14. The multi-agent LLM system of claim 13, wherein each of the executive LLM agents and the orchestration LLM agent comprises an application specific integrated circuit (ASIC) for an artificial neural network (ANN) of the respective generative or non-executive LLM agent, each of the ASICs of the respective generative or non-executive LLM agent comprising neurons organized in an array with each of the neurons having a register, a microprocessor, and at least an input, each of the ASICs also including synaptic circuits each having a memory for storing a synaptic weight, the neurons connected with each other via the synaptic circuits.

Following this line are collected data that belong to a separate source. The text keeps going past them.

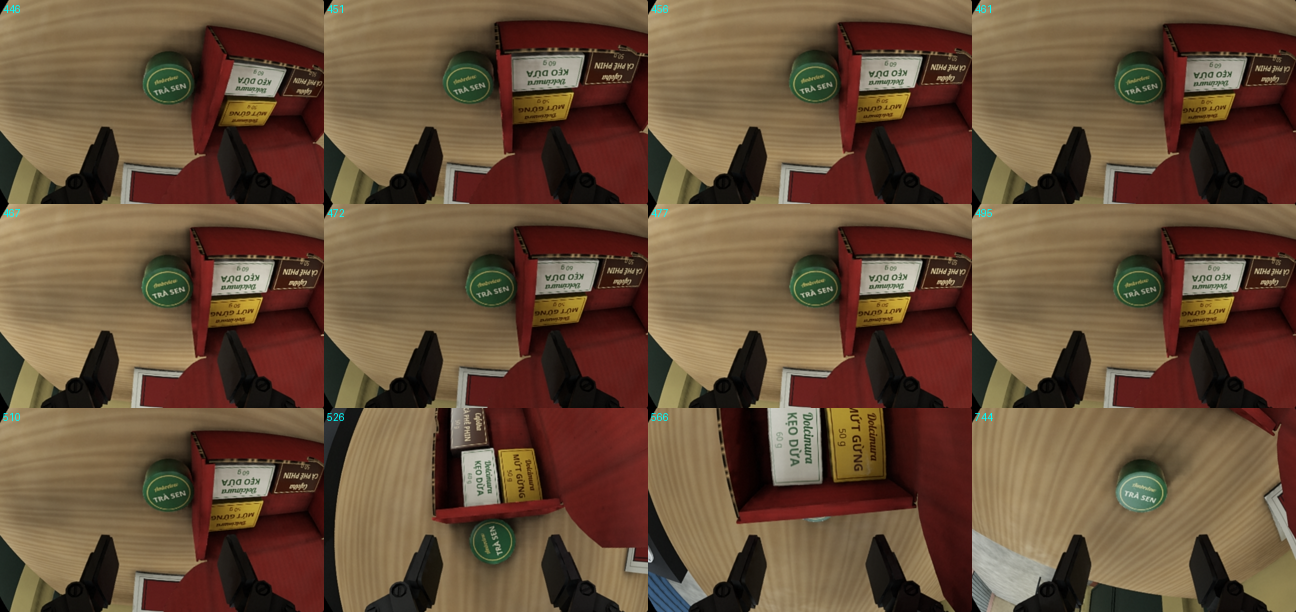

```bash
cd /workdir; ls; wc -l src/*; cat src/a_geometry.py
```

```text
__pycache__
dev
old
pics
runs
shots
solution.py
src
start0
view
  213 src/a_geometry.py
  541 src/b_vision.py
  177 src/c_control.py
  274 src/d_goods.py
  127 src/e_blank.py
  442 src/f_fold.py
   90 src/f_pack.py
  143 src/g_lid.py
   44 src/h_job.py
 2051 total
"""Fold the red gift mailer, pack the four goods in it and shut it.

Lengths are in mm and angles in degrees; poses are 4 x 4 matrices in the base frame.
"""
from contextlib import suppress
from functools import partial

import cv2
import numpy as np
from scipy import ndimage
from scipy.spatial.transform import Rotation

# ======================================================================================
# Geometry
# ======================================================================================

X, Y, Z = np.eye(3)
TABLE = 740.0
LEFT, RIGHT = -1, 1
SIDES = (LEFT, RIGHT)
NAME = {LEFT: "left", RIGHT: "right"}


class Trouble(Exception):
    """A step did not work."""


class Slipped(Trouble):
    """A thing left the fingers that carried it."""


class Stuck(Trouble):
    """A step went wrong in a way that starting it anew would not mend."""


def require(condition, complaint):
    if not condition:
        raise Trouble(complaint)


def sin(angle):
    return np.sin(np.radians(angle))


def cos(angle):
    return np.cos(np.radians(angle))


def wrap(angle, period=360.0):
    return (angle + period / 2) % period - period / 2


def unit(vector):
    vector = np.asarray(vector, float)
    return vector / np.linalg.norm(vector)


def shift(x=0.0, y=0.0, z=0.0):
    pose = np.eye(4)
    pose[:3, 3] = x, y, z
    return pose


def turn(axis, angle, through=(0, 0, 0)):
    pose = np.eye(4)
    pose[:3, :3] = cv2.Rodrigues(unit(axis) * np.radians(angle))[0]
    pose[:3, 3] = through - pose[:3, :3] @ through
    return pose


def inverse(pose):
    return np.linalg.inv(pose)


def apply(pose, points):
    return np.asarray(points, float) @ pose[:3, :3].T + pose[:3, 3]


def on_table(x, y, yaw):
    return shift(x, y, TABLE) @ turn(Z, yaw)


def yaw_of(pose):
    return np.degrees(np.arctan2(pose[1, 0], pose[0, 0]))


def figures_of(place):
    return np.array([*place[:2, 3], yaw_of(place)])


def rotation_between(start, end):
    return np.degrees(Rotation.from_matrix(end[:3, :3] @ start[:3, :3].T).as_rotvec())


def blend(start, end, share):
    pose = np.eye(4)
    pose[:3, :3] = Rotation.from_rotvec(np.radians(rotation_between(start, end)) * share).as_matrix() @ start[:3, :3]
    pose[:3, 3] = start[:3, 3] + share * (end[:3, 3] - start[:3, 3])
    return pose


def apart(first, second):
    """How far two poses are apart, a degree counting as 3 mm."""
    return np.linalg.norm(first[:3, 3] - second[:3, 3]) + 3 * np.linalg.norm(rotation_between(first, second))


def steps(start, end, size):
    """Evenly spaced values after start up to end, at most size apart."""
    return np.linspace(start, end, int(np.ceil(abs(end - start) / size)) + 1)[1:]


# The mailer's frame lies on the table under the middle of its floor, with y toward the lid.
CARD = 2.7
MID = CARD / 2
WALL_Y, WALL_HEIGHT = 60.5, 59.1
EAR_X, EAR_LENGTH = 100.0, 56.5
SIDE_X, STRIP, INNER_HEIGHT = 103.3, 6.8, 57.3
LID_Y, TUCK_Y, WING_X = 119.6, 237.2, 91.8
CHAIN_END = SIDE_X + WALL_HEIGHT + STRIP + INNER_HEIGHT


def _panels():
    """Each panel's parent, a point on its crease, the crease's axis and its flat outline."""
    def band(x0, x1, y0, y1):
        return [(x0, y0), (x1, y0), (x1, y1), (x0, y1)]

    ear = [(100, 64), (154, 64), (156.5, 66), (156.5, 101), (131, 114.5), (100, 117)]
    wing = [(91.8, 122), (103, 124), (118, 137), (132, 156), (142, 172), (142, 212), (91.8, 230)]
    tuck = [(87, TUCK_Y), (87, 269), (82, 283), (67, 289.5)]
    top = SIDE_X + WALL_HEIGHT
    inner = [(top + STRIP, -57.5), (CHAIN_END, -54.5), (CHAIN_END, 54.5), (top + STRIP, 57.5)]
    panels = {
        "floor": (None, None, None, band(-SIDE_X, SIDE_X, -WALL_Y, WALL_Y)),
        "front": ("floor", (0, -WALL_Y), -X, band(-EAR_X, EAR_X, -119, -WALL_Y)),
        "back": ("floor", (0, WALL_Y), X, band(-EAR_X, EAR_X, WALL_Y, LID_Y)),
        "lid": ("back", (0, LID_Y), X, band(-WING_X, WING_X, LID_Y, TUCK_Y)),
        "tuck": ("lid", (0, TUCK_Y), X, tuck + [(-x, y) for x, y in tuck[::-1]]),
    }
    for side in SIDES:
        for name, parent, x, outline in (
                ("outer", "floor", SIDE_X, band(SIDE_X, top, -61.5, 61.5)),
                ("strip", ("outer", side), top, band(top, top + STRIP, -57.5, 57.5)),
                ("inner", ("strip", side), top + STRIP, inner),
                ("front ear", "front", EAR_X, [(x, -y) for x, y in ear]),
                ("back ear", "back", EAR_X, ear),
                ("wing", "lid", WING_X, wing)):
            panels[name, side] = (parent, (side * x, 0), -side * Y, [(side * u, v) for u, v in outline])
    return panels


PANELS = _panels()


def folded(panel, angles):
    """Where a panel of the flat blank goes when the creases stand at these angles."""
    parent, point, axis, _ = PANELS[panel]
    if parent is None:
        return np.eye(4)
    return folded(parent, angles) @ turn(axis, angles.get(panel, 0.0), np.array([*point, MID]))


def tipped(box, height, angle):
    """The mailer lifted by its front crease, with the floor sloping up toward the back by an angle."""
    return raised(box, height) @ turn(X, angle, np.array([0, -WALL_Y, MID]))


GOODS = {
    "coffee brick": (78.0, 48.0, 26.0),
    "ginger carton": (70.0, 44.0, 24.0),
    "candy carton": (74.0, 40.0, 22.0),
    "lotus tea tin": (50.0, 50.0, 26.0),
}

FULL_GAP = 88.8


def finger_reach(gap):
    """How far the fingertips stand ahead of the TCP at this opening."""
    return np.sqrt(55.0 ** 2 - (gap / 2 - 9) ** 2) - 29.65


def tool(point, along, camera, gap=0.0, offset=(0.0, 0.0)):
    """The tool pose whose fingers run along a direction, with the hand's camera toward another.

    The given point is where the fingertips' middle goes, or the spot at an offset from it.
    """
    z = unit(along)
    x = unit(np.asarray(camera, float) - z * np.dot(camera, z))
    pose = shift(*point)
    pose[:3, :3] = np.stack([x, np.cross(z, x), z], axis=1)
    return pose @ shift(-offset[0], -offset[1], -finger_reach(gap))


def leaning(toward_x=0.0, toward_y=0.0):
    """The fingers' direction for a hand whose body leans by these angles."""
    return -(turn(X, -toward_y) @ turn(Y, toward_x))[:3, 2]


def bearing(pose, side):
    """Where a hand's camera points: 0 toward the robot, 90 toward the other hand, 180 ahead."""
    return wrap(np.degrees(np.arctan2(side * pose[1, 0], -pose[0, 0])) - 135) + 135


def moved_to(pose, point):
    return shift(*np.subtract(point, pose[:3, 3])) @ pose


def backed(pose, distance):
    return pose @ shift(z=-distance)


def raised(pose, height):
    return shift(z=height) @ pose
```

15. The multi-agent LLM system of claim 13, wherein the non-executive LLM agent is configured to select the one or more of the executive LLM agents for assignment to examine the maintenance inquiry using a knowledge graph model and based on which of the different sets of the technical information that the executive LLM agents were trained.
16. The multi-agent LLM system of claim 13, wherein the one or more of the executive LLM agents that are assigned to examine the maintenance inquiry are configured to use the ADLMs to reduce hallucinatory responses to the maintenance inquiry relative to the one or more of the executive LLM agents examining the one or more of the sets of the technical information using a model other than the ADLM.
17. The multi-agent LLM system of claim 13, wherein the executive LLM agents are configured to classify the maintenance inquiry based on one or more of a component classifier, a condition classifier, or an action classifier for outputting the relevant information to the non-executive LLM agent.
18. The multi-agent LLM system of claim 17, wherein the one or more of the executive LLM agents are configured to output the relevant information based on the one or more of the component classifier that identifies an aircraft component that is a subject of or related to the maintenance inquiry, the condition classifier that identifies a condition of the aircraft component, or the action classifier that identifies a responsive action to take with respect to the aircraft component.
19. The multi-agent LLM system of claim 13, wherein at least one of the executive LLM agents is trained on maintenance logbook data for one or more of the aircraft or another aircraft.
20. The multi-agent LLM system of claim 13, wherein the executive LLM agents are modular and the orchestration LLM agent is configured to one or more of add one or more additional executive LLM agents to the multi-agent LLM system or replace at least one of the executive LLM agents with another executive LLM agent.